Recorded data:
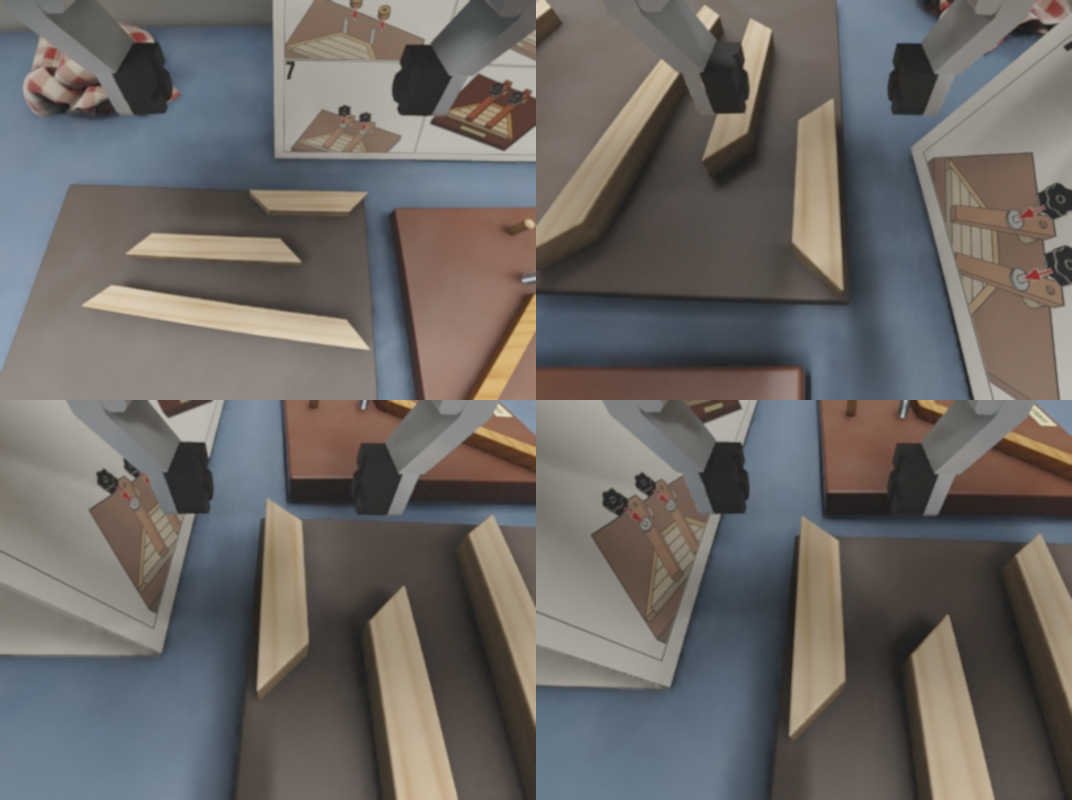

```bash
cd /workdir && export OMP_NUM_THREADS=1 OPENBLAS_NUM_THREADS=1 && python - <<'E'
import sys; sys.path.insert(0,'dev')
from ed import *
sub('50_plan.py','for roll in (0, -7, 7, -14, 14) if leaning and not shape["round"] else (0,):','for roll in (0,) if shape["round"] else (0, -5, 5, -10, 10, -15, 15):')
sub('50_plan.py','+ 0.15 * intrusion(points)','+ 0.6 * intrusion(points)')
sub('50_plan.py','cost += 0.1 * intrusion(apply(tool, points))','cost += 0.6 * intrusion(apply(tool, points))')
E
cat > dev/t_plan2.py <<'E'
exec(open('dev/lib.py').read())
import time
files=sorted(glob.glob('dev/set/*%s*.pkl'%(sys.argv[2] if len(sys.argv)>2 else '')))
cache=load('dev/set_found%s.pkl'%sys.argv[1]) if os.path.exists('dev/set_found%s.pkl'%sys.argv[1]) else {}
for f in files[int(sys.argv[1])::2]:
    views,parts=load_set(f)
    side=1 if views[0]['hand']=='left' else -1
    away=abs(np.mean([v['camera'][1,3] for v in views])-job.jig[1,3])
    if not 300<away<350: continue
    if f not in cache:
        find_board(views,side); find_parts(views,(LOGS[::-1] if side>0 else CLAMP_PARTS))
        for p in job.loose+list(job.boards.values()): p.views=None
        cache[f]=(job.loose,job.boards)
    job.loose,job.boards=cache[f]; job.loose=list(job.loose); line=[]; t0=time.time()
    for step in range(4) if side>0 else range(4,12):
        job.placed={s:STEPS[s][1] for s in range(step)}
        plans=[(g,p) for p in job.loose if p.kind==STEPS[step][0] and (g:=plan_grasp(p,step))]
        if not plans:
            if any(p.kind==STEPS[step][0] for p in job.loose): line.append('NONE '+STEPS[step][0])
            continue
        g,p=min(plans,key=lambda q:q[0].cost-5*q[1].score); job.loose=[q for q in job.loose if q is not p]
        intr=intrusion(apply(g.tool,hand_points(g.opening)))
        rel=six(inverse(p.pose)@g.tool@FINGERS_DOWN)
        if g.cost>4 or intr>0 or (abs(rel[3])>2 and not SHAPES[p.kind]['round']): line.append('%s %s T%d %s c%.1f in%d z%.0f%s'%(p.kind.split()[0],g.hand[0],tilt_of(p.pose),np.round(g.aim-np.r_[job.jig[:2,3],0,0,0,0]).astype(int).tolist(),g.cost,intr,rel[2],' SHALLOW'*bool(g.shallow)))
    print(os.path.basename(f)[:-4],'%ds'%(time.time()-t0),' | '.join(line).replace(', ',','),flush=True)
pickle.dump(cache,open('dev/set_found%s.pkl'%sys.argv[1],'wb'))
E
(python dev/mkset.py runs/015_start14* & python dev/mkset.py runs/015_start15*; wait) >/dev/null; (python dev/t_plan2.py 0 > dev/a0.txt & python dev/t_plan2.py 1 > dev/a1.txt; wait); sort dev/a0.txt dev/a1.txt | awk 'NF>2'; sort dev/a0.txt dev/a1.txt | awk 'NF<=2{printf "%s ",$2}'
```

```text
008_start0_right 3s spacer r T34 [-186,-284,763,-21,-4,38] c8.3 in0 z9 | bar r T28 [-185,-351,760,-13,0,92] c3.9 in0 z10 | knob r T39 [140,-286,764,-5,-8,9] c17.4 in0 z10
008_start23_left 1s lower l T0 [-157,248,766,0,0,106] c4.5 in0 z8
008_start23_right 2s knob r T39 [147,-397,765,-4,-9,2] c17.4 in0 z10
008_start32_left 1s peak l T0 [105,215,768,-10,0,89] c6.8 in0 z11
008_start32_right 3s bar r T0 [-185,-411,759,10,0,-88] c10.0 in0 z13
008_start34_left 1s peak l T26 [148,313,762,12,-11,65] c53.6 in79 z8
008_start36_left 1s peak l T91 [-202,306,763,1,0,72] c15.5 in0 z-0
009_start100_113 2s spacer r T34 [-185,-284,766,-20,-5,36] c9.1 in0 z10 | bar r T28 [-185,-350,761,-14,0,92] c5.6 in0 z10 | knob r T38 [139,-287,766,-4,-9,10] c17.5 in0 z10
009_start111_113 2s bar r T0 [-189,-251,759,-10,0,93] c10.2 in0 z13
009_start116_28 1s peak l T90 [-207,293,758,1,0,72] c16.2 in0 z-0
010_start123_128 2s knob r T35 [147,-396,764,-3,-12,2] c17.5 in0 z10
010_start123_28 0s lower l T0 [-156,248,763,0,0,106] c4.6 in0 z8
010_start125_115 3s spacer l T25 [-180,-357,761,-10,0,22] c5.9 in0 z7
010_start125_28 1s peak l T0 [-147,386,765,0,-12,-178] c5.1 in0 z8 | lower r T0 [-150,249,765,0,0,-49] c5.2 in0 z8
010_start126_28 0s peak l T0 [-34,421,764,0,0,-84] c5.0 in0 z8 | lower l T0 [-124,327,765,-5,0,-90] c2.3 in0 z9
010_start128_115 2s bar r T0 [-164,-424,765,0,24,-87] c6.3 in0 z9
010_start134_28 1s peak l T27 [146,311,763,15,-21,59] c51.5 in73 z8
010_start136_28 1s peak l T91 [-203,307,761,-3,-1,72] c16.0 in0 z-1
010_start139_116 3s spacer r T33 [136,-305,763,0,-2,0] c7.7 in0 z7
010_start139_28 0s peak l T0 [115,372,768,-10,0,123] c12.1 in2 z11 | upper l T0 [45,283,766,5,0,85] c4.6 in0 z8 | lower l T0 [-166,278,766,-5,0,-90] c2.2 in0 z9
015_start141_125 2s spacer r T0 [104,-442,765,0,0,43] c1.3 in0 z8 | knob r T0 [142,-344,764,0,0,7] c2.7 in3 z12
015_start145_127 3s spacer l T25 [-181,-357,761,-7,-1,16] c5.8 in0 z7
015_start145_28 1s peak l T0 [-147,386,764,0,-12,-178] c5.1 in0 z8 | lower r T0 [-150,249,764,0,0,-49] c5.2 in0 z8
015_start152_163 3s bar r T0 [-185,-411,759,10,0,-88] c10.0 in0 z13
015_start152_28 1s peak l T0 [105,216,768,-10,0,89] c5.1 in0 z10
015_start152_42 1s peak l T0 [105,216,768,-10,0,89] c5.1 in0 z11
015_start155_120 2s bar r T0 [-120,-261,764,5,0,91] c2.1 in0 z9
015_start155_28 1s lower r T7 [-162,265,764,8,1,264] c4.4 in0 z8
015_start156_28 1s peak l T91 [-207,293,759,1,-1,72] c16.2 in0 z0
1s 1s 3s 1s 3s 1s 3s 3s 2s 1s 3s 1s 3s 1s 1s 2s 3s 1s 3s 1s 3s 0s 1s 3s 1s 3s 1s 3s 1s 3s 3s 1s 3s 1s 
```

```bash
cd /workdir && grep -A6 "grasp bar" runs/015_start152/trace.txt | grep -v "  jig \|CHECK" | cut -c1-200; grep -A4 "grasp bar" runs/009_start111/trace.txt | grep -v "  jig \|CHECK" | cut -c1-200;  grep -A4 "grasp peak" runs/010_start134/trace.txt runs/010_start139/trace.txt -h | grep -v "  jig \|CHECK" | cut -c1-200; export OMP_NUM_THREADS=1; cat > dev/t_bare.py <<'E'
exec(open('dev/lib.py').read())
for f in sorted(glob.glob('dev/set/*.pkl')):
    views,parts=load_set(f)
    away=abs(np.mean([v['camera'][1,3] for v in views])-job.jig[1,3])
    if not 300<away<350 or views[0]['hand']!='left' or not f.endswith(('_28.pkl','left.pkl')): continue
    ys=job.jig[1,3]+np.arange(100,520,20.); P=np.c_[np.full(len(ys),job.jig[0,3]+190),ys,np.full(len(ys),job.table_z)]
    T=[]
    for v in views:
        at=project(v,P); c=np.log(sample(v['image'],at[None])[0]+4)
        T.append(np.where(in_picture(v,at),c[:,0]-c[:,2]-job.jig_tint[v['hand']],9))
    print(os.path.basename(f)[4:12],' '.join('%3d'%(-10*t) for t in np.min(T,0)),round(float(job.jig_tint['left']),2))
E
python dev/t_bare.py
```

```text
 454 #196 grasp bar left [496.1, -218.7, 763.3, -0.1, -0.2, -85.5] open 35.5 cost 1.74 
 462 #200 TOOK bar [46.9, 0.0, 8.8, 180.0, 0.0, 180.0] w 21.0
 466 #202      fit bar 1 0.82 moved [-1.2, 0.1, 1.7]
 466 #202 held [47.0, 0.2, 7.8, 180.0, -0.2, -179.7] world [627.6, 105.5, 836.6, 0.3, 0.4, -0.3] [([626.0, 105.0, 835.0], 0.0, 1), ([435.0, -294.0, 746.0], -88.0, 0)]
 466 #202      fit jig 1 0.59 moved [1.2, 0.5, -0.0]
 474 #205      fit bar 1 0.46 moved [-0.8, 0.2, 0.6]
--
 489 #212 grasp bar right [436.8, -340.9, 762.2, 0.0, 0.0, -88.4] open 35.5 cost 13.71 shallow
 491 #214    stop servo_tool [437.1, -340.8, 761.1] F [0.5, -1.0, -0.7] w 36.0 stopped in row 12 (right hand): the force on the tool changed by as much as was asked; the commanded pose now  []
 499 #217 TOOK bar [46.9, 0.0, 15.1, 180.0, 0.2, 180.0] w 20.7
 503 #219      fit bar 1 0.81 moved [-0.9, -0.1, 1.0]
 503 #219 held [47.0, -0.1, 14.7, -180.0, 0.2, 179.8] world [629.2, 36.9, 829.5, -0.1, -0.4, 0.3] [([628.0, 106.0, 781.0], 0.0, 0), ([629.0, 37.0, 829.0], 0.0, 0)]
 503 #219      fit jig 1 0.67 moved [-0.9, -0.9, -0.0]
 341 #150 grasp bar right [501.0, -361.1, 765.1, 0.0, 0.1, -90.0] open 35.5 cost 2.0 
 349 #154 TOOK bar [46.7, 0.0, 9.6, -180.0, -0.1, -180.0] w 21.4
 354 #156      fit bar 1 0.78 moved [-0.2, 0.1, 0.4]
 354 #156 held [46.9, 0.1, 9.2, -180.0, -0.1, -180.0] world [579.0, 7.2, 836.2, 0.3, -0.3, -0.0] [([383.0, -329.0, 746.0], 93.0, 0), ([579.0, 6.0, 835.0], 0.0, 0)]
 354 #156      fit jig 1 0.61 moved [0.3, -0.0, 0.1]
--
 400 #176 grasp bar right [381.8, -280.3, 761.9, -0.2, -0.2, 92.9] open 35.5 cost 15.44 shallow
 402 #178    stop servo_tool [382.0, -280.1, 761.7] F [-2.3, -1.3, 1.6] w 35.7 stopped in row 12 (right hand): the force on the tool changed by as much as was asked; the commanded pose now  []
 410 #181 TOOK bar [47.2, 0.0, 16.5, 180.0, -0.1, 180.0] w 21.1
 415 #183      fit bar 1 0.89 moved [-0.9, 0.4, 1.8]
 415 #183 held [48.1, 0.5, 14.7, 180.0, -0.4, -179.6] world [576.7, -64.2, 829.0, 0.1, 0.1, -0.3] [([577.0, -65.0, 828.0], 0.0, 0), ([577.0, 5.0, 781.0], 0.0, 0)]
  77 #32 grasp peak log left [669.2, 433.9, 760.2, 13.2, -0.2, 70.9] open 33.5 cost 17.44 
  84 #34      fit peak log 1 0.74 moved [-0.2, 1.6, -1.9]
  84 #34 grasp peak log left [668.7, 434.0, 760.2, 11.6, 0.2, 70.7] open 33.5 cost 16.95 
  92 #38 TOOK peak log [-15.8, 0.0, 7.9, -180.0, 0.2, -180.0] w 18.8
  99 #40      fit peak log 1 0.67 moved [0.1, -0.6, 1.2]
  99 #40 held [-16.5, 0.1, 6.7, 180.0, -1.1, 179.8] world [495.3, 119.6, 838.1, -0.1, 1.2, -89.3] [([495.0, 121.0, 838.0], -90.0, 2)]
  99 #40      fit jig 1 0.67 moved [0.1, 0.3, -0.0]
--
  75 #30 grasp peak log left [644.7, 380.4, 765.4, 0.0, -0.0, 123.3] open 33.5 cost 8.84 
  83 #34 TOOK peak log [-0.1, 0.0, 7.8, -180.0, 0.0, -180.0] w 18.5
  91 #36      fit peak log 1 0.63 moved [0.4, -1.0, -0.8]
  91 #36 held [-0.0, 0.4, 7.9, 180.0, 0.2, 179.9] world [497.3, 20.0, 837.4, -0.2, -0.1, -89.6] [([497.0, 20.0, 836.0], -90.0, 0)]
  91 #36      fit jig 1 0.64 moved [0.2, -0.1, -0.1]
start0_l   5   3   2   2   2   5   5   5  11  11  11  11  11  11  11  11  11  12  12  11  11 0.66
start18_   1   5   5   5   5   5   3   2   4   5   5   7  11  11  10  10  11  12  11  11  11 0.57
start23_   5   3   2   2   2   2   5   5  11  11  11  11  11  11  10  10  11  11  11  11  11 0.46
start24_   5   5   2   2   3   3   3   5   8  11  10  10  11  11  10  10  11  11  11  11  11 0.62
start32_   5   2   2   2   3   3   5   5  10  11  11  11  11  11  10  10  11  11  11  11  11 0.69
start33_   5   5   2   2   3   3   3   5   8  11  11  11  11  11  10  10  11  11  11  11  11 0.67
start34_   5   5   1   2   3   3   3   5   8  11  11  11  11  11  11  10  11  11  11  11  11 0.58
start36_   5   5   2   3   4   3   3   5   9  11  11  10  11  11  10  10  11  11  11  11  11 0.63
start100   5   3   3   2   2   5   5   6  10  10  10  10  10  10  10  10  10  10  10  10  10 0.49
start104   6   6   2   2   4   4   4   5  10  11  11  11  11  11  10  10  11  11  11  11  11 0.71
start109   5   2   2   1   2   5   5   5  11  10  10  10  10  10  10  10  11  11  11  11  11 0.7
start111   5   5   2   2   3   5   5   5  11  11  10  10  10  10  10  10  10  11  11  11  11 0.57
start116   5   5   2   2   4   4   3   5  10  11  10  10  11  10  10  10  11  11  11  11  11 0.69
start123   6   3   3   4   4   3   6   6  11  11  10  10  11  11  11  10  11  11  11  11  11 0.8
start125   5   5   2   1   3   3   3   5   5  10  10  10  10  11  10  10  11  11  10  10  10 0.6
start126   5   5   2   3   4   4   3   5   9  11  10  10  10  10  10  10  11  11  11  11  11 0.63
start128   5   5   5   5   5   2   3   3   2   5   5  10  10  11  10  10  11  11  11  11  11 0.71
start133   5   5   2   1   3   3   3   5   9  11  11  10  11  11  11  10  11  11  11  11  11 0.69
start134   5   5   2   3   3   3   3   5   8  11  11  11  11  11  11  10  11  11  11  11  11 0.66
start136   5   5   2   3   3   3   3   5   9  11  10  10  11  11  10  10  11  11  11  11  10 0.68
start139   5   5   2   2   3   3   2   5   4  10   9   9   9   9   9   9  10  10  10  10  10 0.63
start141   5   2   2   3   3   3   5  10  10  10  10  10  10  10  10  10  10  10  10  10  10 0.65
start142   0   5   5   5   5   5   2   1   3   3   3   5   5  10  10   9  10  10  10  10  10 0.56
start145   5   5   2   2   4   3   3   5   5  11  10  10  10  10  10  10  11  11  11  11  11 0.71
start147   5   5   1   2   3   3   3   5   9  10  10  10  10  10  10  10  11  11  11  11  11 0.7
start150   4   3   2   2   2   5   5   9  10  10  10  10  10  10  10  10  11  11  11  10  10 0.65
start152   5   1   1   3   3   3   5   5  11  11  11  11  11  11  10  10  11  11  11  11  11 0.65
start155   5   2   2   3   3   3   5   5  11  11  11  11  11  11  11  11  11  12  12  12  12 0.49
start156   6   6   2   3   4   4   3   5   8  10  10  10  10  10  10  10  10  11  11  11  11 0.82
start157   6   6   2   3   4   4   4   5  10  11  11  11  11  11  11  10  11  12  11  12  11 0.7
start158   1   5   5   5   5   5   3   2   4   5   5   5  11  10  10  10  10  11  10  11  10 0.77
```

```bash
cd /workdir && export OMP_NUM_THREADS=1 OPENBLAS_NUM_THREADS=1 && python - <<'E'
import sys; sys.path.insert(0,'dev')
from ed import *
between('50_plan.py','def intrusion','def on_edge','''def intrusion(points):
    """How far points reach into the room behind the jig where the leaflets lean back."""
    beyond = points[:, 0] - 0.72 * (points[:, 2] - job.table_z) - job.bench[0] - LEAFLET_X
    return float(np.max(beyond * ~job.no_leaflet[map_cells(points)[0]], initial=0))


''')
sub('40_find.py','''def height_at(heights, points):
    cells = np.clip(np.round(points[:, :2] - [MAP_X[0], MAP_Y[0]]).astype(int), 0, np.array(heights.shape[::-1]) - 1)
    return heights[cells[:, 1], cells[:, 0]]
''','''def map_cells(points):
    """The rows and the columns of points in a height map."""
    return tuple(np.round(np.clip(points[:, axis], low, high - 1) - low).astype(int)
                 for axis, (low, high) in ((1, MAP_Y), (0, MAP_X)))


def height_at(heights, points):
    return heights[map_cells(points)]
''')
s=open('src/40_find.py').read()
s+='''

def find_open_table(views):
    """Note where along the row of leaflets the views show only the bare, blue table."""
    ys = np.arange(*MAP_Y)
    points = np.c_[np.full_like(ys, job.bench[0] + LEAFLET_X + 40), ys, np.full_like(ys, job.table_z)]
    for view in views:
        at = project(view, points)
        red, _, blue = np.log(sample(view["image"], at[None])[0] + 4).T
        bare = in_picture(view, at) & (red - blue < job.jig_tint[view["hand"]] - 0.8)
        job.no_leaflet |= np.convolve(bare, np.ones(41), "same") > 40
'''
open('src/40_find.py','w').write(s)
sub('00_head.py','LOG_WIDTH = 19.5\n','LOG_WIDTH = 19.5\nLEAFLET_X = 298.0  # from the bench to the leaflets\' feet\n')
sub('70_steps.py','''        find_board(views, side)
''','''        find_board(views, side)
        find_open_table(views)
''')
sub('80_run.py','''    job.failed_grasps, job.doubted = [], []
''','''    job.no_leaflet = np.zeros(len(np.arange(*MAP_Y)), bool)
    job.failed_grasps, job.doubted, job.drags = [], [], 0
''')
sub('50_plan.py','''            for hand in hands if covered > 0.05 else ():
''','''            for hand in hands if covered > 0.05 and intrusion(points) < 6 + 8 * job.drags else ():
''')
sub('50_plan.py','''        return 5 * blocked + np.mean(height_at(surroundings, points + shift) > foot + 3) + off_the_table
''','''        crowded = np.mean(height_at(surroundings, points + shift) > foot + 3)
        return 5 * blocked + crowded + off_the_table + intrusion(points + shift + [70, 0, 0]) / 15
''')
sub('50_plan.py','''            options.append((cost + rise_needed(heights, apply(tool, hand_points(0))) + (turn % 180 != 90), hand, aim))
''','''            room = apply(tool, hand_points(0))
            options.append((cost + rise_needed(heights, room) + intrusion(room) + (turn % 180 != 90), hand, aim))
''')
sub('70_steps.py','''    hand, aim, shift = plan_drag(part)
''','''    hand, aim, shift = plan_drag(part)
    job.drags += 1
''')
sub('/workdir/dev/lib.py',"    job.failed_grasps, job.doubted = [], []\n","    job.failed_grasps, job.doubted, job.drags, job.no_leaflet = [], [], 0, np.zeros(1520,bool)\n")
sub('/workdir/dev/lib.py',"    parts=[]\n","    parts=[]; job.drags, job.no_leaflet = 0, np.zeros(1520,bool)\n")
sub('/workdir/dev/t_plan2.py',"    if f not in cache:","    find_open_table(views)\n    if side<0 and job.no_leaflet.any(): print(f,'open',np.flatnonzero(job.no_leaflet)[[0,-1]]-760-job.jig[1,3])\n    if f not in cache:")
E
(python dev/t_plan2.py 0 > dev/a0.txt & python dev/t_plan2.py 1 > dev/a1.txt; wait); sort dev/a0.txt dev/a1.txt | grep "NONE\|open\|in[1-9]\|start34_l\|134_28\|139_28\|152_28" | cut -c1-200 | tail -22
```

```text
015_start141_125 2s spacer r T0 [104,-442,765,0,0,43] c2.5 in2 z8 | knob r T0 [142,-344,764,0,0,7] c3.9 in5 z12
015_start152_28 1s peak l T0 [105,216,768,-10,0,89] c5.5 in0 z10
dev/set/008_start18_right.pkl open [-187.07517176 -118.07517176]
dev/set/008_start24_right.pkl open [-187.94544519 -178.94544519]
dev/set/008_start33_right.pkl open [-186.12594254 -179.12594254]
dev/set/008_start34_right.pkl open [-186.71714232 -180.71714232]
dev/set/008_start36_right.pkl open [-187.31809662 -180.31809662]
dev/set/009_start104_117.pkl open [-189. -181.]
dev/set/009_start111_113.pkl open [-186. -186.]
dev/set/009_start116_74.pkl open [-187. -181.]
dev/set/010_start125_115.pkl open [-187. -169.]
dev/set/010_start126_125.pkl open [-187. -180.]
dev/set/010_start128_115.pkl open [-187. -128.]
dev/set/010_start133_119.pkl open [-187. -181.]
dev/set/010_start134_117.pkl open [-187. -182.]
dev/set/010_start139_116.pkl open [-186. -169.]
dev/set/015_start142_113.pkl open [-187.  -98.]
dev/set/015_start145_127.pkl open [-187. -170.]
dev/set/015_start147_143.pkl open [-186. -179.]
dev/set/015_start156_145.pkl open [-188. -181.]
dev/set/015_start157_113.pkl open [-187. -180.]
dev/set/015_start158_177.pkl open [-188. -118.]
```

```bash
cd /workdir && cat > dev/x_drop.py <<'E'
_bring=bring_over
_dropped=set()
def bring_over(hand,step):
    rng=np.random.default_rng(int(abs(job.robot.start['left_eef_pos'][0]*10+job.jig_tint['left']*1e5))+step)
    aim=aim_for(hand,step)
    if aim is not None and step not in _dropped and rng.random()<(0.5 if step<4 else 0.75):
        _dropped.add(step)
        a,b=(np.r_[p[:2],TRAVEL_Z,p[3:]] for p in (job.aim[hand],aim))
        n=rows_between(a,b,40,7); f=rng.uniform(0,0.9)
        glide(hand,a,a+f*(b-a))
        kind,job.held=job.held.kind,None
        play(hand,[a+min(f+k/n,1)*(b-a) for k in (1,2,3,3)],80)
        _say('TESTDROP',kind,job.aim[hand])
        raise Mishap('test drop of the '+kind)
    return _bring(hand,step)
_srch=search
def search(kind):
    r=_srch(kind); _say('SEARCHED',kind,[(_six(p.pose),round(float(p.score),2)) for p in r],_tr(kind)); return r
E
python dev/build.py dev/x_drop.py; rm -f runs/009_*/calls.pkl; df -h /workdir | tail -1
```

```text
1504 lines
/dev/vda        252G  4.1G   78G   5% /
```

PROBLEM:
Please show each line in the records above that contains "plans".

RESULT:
        plans=[(g,p) for p in job.loose if p.kind==STEPS[step][0] and (g:=plan_grasp(p,step))]
        if not plans:
        g,p=min(plans,key=lambda q:q[0].cost-5*q[1].score); job.loose=[q for q in job.loose if q is not p]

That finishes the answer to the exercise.